Hombros caídos, mirada perruna, andar cansino, un acento alsaciano que provocaba sonrisas: Claude- Émile Schuffenecker. El buen Schuff. Qué te ibas a imaginar, Paul, cuando ese hombre tímido, bondadoso, descuadrado y gordinflón entró a trabajar en la agencia Bertin -estaba mejor preparado que tú, había hecho estudios de comercio y esgrimía un diploma-, la influencia que tendría en tu vida. Ese colega amable, cordial, asustadizo, intimidado, te miraba con respeto y envidiaba tu personalidad fuerte y decidida. Te lo dijo, ruborizándose. Se hicieron muy amigos. Sólo después de algunas semanas descubrirías que ese colega inhibido y apocado alentaba, por debajo de su apariencia esmirriada, dos pasiones, que te fue revelando a medida que se trenzaba la amistad: el arte y las religiones orientales, principalmente el budismo, sobre el que Claude-Émile había leido muchísimo. ¿Seguiría interesado en alcanzar el nirvana? Pero fue la manera como Schuff hablaba de la pintura y los pintores lo que te sorprendió, intrigó, y, poco a poco, contagió. Para el buen Schuff, los artistas eran seres de otra especie, medio ángeles, medio demonios, distintos en esencia de los hombres comunes. Las obras de arte constituían una realidad aparte, más pura, más perfecta, más ordenada, que este mundo sórdido y vulgar. Entrar en la órbita del arte era acceder a otra vida, en la que no sólo el espíritu, también el cuerpo se enriquecía y gozaba a través de los sentidos.

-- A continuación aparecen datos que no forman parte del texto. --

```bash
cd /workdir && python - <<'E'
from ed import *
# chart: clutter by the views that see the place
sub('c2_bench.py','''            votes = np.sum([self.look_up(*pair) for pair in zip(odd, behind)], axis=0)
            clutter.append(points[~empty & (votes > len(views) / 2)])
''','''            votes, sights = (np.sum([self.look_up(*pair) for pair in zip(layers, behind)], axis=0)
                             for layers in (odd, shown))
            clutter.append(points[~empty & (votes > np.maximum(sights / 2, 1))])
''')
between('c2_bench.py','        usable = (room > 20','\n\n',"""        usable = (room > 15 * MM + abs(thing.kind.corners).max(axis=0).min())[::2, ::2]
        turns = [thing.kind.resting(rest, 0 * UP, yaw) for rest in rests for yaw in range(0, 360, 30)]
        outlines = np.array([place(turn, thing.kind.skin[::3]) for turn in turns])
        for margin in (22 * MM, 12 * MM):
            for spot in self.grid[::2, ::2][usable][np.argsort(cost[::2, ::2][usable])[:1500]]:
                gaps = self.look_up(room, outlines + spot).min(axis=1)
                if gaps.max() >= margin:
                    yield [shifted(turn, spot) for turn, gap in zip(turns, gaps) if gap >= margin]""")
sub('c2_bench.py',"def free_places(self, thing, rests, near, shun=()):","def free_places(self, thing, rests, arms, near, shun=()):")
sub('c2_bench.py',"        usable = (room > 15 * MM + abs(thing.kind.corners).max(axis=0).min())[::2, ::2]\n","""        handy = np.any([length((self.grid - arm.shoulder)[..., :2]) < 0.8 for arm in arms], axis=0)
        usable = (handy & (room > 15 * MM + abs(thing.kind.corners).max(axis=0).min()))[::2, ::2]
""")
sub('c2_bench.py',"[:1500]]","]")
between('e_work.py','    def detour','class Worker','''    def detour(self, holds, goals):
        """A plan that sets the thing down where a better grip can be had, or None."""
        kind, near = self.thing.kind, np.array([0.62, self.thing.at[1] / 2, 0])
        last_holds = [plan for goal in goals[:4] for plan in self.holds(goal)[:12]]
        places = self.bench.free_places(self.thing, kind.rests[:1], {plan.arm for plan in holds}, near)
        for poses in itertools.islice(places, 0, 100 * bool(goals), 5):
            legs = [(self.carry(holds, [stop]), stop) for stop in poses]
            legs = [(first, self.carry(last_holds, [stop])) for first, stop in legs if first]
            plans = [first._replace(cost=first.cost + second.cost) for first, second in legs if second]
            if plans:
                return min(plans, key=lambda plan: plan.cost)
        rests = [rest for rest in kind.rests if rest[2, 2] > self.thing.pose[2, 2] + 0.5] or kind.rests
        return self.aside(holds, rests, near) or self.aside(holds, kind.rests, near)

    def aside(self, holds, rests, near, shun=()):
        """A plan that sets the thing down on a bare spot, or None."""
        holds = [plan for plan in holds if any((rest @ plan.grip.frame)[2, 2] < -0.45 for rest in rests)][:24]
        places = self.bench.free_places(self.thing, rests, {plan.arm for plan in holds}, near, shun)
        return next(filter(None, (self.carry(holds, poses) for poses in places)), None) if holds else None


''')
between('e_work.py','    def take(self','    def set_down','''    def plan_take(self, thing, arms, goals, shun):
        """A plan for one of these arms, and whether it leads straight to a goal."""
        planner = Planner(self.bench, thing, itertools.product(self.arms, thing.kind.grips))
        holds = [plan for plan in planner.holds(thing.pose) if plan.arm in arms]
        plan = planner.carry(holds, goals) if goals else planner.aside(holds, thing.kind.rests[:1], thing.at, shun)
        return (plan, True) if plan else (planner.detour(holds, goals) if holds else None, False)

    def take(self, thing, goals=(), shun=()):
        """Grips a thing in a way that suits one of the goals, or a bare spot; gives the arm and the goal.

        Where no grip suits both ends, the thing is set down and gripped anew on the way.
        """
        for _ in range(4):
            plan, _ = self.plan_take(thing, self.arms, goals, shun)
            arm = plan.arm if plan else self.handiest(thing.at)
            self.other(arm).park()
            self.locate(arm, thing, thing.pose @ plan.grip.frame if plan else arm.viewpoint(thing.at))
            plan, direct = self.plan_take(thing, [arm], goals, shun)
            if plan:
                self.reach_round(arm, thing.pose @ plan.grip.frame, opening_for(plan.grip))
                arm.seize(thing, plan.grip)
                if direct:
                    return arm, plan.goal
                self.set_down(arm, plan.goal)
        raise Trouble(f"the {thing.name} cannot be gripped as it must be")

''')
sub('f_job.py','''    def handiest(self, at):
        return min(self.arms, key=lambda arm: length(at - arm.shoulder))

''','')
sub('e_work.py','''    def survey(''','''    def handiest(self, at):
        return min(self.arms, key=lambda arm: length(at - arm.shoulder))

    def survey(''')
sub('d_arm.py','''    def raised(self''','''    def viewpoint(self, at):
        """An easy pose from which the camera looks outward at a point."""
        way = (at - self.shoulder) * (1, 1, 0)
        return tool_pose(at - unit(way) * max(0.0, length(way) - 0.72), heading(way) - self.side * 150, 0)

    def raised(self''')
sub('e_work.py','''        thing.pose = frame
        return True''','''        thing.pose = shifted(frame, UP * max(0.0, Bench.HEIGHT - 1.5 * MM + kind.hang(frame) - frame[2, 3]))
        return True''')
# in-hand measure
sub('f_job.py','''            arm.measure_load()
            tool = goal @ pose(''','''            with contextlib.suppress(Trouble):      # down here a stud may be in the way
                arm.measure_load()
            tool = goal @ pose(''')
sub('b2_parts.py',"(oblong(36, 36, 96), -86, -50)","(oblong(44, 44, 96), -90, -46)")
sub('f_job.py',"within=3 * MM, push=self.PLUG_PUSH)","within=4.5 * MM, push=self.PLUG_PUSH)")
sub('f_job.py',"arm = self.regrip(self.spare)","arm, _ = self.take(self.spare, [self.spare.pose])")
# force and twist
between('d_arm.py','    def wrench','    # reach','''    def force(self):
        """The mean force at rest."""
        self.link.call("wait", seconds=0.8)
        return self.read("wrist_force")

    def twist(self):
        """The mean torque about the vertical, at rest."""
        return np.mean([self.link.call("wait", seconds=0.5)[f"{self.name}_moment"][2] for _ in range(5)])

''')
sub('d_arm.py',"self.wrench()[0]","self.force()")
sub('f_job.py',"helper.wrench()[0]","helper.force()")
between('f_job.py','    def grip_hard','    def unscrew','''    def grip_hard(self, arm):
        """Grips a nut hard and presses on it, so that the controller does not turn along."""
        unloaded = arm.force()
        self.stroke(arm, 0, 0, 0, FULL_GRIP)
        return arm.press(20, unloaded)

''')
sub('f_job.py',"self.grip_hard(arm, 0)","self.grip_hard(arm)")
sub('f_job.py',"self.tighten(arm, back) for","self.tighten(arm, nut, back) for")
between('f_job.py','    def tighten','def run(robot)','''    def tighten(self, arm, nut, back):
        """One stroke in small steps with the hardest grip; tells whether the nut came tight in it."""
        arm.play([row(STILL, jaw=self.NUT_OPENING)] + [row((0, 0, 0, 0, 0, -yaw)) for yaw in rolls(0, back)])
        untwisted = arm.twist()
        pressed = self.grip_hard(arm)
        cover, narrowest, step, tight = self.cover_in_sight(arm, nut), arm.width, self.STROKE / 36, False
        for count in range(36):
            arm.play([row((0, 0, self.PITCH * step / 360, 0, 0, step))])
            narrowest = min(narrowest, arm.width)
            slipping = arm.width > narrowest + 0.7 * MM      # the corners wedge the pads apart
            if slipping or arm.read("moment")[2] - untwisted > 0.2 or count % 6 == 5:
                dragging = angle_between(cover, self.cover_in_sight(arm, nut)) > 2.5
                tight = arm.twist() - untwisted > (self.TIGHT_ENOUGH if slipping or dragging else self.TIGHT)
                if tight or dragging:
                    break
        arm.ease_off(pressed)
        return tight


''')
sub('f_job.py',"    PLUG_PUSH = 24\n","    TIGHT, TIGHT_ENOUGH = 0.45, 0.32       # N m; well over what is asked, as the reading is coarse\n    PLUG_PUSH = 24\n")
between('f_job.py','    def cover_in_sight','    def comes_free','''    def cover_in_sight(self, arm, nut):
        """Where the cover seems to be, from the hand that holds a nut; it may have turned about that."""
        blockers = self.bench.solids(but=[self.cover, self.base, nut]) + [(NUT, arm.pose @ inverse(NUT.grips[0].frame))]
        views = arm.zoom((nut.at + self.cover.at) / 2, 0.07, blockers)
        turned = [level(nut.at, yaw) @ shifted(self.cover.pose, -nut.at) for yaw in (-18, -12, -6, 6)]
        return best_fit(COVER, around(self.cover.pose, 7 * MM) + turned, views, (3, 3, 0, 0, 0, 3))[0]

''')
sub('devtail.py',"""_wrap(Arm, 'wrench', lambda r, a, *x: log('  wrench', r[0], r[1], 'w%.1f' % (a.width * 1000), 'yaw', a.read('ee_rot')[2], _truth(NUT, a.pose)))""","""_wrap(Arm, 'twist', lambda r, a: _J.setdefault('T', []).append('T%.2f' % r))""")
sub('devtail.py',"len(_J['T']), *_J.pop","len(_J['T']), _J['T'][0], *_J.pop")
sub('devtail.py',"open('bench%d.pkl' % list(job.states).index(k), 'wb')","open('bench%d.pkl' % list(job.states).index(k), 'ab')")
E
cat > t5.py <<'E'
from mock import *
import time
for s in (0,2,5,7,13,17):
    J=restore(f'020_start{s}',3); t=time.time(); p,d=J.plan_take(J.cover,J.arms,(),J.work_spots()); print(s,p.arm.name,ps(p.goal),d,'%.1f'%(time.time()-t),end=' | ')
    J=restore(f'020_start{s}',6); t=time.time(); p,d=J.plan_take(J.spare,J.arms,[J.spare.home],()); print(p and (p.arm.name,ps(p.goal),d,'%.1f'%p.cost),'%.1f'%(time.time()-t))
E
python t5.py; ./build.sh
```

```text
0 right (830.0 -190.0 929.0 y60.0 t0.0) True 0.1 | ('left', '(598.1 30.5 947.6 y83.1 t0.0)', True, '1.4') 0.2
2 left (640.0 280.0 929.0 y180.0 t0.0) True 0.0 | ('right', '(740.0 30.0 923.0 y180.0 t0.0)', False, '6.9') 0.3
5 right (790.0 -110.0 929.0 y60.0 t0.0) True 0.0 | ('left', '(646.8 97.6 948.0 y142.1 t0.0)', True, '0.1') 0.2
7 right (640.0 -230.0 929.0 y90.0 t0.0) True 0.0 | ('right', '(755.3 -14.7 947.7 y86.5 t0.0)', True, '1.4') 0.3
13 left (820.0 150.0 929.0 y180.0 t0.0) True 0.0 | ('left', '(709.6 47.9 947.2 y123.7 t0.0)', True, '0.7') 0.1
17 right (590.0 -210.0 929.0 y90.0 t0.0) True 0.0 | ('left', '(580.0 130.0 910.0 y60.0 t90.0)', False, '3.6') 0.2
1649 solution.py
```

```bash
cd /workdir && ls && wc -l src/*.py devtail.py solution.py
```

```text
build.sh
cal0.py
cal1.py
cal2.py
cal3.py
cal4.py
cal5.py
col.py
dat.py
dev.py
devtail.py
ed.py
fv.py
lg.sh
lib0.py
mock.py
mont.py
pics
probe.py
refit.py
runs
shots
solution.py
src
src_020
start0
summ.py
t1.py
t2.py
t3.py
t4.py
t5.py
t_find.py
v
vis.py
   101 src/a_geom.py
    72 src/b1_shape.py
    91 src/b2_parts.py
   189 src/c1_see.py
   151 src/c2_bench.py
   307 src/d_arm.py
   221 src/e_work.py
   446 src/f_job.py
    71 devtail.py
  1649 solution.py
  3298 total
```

– Me estaba corrompiendo y yo no me daba cuenta -les hizo un brindis Paul-. ¡Por el buen Schuffi. Me arrastraba a galerías, a museos, a talleres de artistas. Me hizo entrar al Louvre por primera vez, a verlo copiar a los clásicos. Y, un buen día, no sé cómo, no sé cuándo, en los ratos libres, a escondidas, me puse a dibujar. Así empezó. El vicio tardío este. Recuerdo la sensación de estar haciendo algo malo, como de niño, en Odéans, donde el tío Zizi, cuando me masturbaba o espiaba desnudarse a la criada. ¿Increíble, no? Un día, me hizo comprar un caballete. Otro, me enseñó la pintura al óleo. Nunca había tenido antes en mis manos un pincel. Me hizo preparar los colores, mezclarlos. ¡Me corrompió, les digo! Con su carita de mosca muerta, de yo no soy nadie, de yo no existo, el buen Schuff produjo un cataclismo en mi vida. Por culpa de ese alsaciano gordinflón estoy aquí, en este fin del mundo.

Pero ¿el episodio decisivo no habría sido más bien, en vez del buen Schuff, aquella visita a esa galería de la rue Vivienne donde se exhibía la Olympia , de Édouard Manet?

– Fue como ser alcanzado por un rayo, como ver una aparición -explicó Paul-. La Olympia de Édouard Manet. El cuadro más impresionante que había visto nunca. Pensé: «Pintar así es ser un centauro, un Dios». Pensé: «Tengo que ser un pintor yo también». Ya no me acuerdo muy bien. Pero fue algo así.

– ¿Un cuadro puede cambiar la vida de un hombre? -Ky Dong lo miraba con escepticismo.